Лотта приказала горничной отнести Оделетт бульона и теплую фланель.
— А еще пусть напомнит моему брату о пикнике, пожалуйста, мадемуазель. Иначе он так увлечется своей работой, что обо всем забудет.
— Если мы не можем высечь за провинность служанку, то, по крайней мере, можем отхлестать брата, — изрекла мадемуазель д’Арманьяк, и все захихикали ее рискованной шутке.
— Разумеется, приведите отца де ла Круа, — велела мадемуазель и добавила, обращаясь к Мари-Жозеф: — Вы оба должны увидеть королевский зверинец.
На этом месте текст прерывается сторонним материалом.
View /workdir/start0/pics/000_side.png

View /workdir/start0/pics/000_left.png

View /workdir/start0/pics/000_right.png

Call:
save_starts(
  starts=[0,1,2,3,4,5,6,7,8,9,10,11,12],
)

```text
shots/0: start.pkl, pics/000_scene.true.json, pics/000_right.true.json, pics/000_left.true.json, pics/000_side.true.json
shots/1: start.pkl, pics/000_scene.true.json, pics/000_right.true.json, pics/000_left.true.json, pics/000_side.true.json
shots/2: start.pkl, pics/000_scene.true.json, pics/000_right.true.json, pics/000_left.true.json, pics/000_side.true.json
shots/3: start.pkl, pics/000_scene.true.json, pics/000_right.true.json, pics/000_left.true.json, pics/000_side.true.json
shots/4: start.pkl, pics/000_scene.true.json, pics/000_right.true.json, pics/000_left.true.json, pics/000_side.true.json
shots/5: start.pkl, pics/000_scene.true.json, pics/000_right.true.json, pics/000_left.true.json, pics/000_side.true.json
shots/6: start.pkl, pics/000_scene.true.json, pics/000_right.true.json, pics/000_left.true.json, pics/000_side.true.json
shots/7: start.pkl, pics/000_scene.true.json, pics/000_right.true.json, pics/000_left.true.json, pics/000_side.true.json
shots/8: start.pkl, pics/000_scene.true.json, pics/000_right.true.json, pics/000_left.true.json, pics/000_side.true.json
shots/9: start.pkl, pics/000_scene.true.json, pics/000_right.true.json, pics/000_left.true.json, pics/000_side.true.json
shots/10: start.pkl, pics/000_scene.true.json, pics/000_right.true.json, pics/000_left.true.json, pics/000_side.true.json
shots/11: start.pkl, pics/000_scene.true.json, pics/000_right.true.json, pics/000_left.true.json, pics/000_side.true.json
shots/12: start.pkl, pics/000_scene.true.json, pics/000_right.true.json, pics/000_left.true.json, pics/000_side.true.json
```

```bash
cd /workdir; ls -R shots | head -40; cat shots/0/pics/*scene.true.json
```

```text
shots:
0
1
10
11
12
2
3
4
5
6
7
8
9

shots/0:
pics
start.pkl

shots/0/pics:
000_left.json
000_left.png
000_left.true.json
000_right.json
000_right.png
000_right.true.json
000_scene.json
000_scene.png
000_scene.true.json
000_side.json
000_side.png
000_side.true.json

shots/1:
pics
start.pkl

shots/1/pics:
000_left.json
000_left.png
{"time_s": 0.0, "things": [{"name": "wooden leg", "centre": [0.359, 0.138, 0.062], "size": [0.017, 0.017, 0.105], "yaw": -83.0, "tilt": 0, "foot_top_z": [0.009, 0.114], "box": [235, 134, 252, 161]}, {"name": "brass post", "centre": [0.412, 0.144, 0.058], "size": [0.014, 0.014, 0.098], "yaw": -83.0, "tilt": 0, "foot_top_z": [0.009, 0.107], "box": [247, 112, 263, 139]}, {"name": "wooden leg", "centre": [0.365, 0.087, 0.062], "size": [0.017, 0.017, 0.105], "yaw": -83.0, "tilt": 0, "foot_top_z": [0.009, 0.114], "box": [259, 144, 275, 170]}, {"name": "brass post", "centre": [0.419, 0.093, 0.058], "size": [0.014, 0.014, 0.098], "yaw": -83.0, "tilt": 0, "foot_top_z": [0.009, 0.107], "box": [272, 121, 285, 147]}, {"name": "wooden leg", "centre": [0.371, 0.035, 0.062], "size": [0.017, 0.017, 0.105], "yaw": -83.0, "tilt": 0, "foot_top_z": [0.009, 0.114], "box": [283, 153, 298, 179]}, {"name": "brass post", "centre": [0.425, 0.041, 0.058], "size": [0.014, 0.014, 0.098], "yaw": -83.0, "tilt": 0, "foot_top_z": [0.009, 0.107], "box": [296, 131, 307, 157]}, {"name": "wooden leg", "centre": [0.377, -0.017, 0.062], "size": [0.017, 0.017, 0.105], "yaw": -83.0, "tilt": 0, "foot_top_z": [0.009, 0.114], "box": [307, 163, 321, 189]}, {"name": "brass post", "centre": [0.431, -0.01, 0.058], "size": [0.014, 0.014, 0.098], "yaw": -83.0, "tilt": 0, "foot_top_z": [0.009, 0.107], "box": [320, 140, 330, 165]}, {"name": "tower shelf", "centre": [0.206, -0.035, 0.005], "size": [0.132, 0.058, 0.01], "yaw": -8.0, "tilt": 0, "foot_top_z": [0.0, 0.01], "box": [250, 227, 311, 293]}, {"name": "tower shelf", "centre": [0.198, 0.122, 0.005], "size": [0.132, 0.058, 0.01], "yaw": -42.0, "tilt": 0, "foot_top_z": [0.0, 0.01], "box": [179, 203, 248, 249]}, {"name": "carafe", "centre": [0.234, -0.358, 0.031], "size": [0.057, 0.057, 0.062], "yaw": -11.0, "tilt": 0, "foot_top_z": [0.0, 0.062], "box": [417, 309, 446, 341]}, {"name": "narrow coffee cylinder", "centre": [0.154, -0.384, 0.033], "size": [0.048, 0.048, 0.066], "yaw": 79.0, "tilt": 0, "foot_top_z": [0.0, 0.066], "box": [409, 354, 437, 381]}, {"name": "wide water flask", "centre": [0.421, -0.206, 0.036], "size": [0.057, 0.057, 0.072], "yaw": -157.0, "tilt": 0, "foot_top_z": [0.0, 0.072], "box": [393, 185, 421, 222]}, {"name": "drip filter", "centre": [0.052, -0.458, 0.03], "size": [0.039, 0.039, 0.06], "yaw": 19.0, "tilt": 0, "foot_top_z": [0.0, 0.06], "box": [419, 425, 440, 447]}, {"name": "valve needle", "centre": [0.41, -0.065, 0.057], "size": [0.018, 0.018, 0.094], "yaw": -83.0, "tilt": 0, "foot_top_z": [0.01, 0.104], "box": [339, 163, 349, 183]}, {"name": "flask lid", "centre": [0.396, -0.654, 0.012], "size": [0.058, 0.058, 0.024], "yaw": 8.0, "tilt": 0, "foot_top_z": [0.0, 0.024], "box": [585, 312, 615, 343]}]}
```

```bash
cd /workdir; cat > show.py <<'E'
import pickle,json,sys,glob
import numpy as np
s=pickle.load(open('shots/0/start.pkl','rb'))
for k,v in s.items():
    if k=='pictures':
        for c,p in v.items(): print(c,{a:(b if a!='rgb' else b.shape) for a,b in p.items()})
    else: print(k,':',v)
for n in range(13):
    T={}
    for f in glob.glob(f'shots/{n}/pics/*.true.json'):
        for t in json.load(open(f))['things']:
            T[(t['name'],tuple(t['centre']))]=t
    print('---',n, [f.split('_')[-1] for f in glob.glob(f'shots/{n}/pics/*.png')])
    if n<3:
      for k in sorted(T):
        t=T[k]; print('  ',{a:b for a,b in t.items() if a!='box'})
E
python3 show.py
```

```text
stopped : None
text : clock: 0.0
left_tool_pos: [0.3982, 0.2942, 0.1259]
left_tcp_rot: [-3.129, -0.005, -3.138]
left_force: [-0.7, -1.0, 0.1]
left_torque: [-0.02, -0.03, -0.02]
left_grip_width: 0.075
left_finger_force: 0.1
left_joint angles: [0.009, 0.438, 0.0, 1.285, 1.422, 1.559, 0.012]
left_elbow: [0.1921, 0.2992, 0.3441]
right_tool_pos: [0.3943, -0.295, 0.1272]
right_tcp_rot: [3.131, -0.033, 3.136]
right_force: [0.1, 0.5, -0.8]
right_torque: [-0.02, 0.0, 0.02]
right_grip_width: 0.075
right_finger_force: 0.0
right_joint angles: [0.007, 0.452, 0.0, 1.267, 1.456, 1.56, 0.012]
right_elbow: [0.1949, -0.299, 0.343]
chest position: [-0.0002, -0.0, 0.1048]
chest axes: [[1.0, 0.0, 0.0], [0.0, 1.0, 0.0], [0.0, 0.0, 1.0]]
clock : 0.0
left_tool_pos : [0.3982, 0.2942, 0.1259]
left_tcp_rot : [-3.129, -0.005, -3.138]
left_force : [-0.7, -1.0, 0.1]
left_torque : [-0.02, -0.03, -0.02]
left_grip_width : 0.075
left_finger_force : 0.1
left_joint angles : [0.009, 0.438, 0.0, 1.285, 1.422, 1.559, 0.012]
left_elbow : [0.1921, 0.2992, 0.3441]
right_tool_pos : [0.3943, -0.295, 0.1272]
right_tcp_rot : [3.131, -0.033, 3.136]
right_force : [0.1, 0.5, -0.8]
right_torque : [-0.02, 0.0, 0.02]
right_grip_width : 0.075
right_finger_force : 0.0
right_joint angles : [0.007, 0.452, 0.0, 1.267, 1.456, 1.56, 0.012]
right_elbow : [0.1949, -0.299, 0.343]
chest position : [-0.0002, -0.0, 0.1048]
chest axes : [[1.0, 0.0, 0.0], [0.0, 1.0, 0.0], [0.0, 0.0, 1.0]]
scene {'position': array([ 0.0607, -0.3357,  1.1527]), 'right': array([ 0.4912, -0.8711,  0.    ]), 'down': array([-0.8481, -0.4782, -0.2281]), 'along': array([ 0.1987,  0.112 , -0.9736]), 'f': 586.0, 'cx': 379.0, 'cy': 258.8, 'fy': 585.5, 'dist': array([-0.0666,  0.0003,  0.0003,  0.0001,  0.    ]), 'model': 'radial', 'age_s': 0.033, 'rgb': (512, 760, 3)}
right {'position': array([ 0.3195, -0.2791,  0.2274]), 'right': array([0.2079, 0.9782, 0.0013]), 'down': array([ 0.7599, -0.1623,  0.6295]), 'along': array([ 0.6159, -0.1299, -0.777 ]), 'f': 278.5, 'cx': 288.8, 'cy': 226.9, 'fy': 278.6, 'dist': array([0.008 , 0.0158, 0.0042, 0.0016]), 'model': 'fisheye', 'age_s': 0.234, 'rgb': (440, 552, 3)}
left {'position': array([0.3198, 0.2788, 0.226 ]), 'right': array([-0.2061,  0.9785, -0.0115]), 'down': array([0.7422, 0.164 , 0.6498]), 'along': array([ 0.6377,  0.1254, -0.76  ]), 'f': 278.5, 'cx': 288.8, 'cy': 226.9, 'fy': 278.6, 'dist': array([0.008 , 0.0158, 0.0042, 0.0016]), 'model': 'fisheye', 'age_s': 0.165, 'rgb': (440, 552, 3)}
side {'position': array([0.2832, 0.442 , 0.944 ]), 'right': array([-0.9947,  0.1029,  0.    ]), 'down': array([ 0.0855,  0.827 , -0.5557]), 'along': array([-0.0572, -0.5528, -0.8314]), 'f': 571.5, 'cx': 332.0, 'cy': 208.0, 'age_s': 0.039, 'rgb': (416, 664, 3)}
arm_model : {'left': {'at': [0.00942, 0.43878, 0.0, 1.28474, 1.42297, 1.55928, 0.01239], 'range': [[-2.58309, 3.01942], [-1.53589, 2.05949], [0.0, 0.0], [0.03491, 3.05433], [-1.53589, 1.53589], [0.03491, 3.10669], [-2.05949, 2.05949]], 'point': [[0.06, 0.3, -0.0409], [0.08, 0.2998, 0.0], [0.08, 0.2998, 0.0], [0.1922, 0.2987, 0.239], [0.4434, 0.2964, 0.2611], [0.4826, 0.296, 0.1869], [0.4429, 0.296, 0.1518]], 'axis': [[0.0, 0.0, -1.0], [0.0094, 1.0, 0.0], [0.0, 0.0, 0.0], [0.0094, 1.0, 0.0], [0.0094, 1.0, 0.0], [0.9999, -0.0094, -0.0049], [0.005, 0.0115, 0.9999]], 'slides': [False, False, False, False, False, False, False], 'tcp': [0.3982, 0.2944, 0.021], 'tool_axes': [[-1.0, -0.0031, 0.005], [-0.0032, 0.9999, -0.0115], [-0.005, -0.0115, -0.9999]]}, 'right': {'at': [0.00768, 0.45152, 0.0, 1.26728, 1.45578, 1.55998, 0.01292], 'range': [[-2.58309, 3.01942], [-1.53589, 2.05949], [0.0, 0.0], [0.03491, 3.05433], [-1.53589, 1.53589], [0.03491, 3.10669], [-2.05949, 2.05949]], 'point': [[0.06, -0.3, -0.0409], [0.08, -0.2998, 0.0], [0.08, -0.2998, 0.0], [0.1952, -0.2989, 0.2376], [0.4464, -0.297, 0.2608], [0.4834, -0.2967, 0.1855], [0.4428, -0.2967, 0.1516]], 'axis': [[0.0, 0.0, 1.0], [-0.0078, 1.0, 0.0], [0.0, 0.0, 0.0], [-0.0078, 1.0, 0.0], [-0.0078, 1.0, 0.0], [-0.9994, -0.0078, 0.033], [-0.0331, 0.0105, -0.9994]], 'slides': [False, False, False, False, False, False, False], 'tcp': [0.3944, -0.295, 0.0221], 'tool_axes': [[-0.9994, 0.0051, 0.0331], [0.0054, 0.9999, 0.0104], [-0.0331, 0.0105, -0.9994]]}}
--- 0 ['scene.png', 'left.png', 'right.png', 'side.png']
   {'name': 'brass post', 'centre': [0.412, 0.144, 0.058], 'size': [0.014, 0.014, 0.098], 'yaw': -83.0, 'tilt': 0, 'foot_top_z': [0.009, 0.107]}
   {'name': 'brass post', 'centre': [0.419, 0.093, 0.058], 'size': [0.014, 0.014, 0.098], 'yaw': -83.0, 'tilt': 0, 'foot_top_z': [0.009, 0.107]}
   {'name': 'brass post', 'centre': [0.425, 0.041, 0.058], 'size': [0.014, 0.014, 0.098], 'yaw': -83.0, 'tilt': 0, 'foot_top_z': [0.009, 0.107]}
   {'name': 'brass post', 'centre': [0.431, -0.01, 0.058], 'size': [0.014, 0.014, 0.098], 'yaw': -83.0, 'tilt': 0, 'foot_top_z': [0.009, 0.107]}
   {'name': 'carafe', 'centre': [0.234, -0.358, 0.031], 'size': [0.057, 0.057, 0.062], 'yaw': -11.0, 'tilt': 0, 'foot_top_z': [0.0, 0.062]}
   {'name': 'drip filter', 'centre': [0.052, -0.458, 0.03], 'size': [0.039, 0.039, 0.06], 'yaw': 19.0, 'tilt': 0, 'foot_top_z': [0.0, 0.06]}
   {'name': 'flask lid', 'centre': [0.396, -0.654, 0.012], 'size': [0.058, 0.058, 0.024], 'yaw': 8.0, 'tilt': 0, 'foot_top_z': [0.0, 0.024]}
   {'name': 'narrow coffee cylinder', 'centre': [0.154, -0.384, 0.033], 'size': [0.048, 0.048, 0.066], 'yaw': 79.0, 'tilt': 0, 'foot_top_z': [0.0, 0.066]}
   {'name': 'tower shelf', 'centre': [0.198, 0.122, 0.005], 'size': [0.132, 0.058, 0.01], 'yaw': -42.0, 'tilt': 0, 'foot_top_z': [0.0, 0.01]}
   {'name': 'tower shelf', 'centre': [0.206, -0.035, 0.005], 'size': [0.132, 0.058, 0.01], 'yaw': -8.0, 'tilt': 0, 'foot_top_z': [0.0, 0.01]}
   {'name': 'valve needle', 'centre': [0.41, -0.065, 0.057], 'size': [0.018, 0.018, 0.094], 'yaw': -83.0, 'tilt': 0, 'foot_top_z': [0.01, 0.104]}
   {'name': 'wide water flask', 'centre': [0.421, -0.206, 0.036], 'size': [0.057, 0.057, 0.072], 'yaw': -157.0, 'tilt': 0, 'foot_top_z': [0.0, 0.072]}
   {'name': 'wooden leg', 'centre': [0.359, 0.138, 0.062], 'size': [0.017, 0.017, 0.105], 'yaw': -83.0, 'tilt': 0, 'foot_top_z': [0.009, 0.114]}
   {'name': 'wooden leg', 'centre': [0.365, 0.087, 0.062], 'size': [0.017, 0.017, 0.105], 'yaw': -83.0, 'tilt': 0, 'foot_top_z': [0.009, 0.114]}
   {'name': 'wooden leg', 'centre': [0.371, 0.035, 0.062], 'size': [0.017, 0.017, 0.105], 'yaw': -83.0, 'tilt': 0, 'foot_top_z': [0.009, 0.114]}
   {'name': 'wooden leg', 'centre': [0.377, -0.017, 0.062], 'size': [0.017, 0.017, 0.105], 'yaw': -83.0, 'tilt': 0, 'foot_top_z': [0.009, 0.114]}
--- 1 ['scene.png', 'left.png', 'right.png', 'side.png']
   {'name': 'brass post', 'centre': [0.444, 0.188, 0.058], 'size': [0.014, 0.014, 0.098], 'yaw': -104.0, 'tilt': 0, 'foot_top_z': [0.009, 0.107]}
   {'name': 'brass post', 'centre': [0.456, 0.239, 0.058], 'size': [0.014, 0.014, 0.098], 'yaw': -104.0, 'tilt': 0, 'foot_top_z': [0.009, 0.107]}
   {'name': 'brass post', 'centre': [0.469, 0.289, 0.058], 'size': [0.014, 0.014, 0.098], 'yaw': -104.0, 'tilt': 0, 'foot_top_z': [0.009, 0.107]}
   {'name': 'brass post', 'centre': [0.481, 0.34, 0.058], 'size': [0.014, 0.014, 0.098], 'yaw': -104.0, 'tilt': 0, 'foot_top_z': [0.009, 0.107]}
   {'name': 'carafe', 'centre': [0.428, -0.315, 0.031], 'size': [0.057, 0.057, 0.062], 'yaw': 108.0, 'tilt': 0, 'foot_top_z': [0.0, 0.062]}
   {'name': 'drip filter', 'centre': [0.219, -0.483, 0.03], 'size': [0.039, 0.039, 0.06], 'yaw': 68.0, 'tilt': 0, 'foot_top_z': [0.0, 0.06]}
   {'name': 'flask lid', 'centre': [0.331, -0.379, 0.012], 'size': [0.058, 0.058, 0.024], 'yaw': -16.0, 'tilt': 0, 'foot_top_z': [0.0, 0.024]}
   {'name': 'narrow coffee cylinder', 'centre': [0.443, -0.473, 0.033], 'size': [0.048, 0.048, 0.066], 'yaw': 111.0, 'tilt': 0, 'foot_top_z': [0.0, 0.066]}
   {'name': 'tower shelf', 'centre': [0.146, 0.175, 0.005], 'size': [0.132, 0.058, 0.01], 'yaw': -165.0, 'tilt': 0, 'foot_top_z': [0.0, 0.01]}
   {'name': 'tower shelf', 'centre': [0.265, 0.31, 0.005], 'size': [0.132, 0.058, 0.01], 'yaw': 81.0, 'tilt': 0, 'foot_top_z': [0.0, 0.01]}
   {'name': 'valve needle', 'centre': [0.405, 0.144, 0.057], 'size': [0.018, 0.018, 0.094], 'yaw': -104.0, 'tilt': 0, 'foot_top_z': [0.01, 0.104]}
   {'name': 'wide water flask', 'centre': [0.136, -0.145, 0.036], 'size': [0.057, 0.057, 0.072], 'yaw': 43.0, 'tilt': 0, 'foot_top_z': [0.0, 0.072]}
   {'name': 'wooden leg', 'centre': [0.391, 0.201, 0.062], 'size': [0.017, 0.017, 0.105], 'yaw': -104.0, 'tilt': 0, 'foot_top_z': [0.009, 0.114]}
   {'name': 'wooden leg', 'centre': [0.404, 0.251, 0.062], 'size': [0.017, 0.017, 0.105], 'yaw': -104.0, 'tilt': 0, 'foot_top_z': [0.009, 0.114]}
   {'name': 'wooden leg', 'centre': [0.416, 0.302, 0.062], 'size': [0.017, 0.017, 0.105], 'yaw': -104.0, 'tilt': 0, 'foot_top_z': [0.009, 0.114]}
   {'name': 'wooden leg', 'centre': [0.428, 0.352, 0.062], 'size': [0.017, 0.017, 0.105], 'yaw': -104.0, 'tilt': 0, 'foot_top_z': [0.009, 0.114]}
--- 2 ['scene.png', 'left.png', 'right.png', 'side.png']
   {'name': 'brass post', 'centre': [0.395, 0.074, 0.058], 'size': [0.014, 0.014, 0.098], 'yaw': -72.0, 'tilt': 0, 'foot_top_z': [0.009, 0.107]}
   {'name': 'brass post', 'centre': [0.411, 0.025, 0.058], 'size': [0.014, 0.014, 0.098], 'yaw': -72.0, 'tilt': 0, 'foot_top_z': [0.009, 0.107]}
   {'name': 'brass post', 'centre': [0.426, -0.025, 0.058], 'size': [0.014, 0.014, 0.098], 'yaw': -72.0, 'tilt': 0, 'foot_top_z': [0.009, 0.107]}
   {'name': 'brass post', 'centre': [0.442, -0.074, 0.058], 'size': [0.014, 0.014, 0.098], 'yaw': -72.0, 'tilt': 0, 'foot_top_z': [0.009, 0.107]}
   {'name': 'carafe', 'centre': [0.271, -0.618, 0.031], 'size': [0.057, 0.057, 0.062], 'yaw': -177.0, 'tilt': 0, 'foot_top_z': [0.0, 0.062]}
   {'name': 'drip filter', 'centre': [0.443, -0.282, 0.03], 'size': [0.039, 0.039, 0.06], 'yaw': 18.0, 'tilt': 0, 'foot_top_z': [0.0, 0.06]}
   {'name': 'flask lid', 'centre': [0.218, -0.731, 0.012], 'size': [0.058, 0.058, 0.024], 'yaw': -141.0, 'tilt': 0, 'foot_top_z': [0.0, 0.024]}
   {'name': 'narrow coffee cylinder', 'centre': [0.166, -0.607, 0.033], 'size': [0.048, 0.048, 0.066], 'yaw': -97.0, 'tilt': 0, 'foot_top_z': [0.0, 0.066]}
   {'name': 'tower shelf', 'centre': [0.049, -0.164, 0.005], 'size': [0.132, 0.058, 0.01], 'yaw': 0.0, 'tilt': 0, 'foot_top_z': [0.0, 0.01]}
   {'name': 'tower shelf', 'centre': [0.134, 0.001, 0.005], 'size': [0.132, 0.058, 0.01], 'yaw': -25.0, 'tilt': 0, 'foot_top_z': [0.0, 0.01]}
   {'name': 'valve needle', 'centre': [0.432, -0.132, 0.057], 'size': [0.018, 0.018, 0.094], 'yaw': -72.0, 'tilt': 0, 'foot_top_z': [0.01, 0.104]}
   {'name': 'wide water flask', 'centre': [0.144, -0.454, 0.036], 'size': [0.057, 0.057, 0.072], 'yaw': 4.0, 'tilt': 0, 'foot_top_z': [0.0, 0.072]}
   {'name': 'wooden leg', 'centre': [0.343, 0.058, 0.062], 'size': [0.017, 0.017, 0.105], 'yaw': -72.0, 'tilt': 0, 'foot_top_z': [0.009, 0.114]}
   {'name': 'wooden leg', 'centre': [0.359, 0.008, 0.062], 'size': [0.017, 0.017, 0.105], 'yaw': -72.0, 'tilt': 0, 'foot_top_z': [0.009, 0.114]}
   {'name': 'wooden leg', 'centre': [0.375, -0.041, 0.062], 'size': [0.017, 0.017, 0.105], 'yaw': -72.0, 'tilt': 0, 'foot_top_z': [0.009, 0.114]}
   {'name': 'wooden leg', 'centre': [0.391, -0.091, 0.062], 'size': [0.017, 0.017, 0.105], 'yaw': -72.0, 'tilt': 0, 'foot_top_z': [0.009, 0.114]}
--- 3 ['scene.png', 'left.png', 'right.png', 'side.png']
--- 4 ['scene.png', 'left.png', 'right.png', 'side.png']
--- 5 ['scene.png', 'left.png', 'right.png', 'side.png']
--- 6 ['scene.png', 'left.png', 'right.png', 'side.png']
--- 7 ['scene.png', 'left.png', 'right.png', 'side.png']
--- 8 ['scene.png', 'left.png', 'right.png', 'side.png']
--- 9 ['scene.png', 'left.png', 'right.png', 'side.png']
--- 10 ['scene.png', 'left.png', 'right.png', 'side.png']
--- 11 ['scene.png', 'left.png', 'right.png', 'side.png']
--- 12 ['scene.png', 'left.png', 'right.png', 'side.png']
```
— Но, мадемуазель, мне нечего надеть.
Лотта рассмеялась, растворила дверцы
шкафа, вытащила целый ворох платьев и выбрала одно, чудесной парчи. Мари-Жозеф почудилось, будто ее поглотил смерч и она не в силах сопротивляться: фрейлины Лотты мгновенно обступили ее, совлекли с нее амазонку, оставив лишь рубашку и корсет, и облачили в парчовое платье. Она успела на мгновение пунцово покраснеть, опасаясь, что они могут заметить сложенное полотенце, и пожалела, что не вынула его раньше, ведь пока оно ей не пригодилось.— Это мой лучший придворный роброн прошлого сезона, — объявила Лотта. — Тогда я была немножко потоньше, а вы не такая тщедушная, как многие модные красотки, — зашнуруйте его как следует, и будет великолепно! И не беспокойтесь, что оно прошлогоднее, нижняя юбка у вас нынешнего сезона, так что никто ничего не заметит!
Мари-Жозеф в этом сомневалась. Она была благодарна Лотте за щедрость, но, стыдясь собственной зависти, гадала, появится ли у нее когда-нибудь новое платье не с чужого плеча.
Карета мадемуазель с грохотом катилась по дороге, приближаясь к королевскому зверинцу. Мари-Жозеф сидела рядом с Лоттой, зажатая среди других дам в пышных придворных платьях. Ею овладела страшная слабость, и она попыталась вспомнить, когда она в последний раз ела, когда в последний раз спала.
Золоченые ворота зверинца широко распахнулись. Во дворе, где ощущался запах экзотических животных, слышались их крики, рычание и вопли. Там Лотту встретили Шартр с герцогом Шарлем, прибывшие верхом, и повели к величественному восьмигранному центральному павильону. Мари-Жозеф вместе с другими дамами последовала за ними, замечая, как фрейлины обмениваются многозначительными взглядами и перешептываются о сердечной склонности мадемуазель и иностранного принца.
Они поднялись на балконы, выходящие на загоны с животными. Проход украшали клетки с птицами, вывезенными из Нового Света: разноцветными, шумными попугаями ара и макао и еще более пронзительно кричащими колибри.
В главном павильоне слуги развели в стороны белоснежный полог, и гости его величества вступили в мир джунглей.
Стены и потолок покрывал настоящий ковер из орхидей, необычайно ярких и мясистых. Алые кардиналы и танагры с криками порхали с ветки на ветку, не заключенные в клетки, но привязанные за лапки шелковыми нитями. Нескольким удалось освободиться, и они как безумные метались по павильону. В свою очередь, смотрители как безумные гонялись за ними, пытаясь поймать, засунуть в сумы и попрочнее привязать к ветвям орхидей, пока птицы не успели испортить пиршественные яства.
В главном павильоне стояло множество столов, прогибавшихся под тяжестью жареных павлинов с развернутыми сияющими хвостами, ваз с апельсинами и инжиром, жаркого из зайчатины, окороков и всевозможных пирогов и десертов. Мари-Жозеф с трудом заставила себя пройти мимо; от запаха деликатесов рот у нее наполнился слюной. Борясь с приступом головокружения, она следом за мадемуазель прошла за занавес на один из балконов, выходивших на загоны с животными.
Ароматы кушаний сменились резким запахом хищных зверей. В крошечном каменном вольере прямо под ними метался тигр, делая два шага, затем рывком разворачиваясь и делая два шага в обратном направлении. Он остановился, поднял морду, зарычал и бросился к Мари-Жозеф, царапая когтями стену под балконным ограждением. Лотта и ее дамы вскрикнули. Мари-Жозеф в ужасе ахнула, не в силах отвести взгляд от злобных глаз тигра.